Oh my DS is the same too! He is up til 10 sleeps til 10. I don't mind yet bc no school. I hope when he does start he can adjust. I think a baby will thwart his playtime, we usually go outside or swim once a day and with a baby I cannot picture myself taking them both out right away when DH is at work. Once baby is about one then I think they will be able to play together and I can learn how to juggle 2 :)
 
As soon as they start school they need to get into the routine of walking up early. That's unless you're working and need to leave your child with a childminder. It wasn't the case for me but as I'm working now, I see many parents with little babies & toddlers very early.

X
 
Madrid- Do you work with kids? My son has to get 12 hours or he won't wake up lol! So I'm either going to start waking him up earlier until he goes to bed earlier or gradually increase his bed time by 15 min. We still have another year but I'll tell you what if he doesn't want to do something he will put up a fight. I'm worried getting ready for school will take 2 hours of adjustments every morning :)
 
No I don't work with kids but mine are old enough to go to school now & when they were toddlers they were looked after by me or my dh. We didn't want to send them to nursery or somewhere similar. Instead I compromised until they started school to go back to work.

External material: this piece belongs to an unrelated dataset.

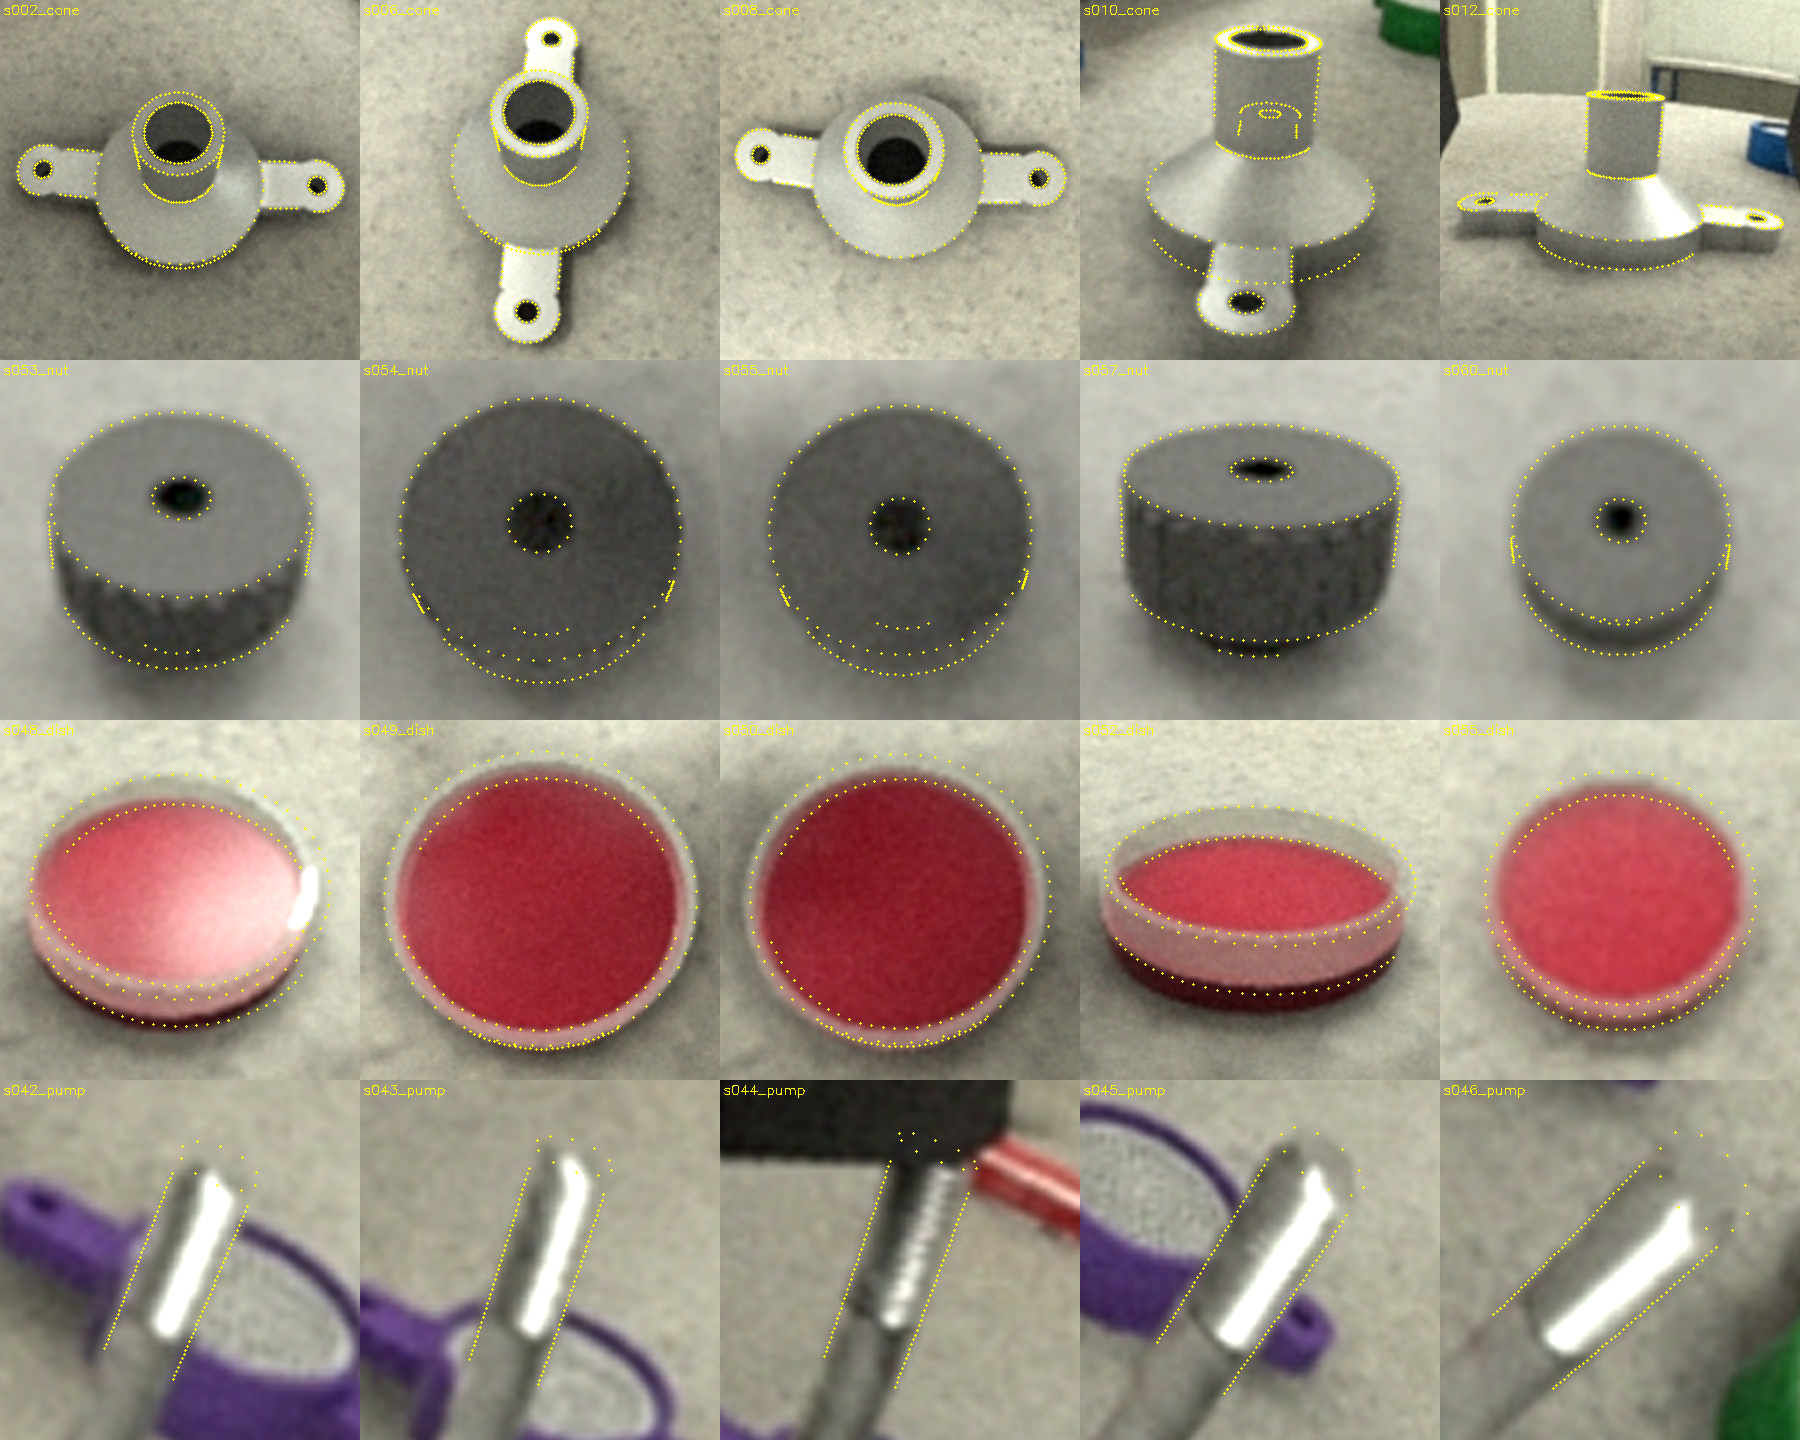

Don't worry too much about you ds. He'll get use to the routine quickly. As soon as he gets friends at school he'll love it there.
X
 
I hope so! He wants to go now but similar to you, I don't want him too! He's only 3.
 
Maybe you could start by taking him to playgroups. I don't know if you have them where you live but they're quite common in the UK. You take them there for 2 hours and they do pretty much what they want there. They'd read them a story or do songs with them. Similar to nursery but with no much restraints. And as it's only 2 hours you have to be living close or waiting around until they finish.
 
Yes we have similar activities. He plays soccer and we go to the local library to participate in story group. Play groups here are formed within small groups of parents/children and visit different places once a month. We usually socialize with my friends' and families' children b/c it's cheaper!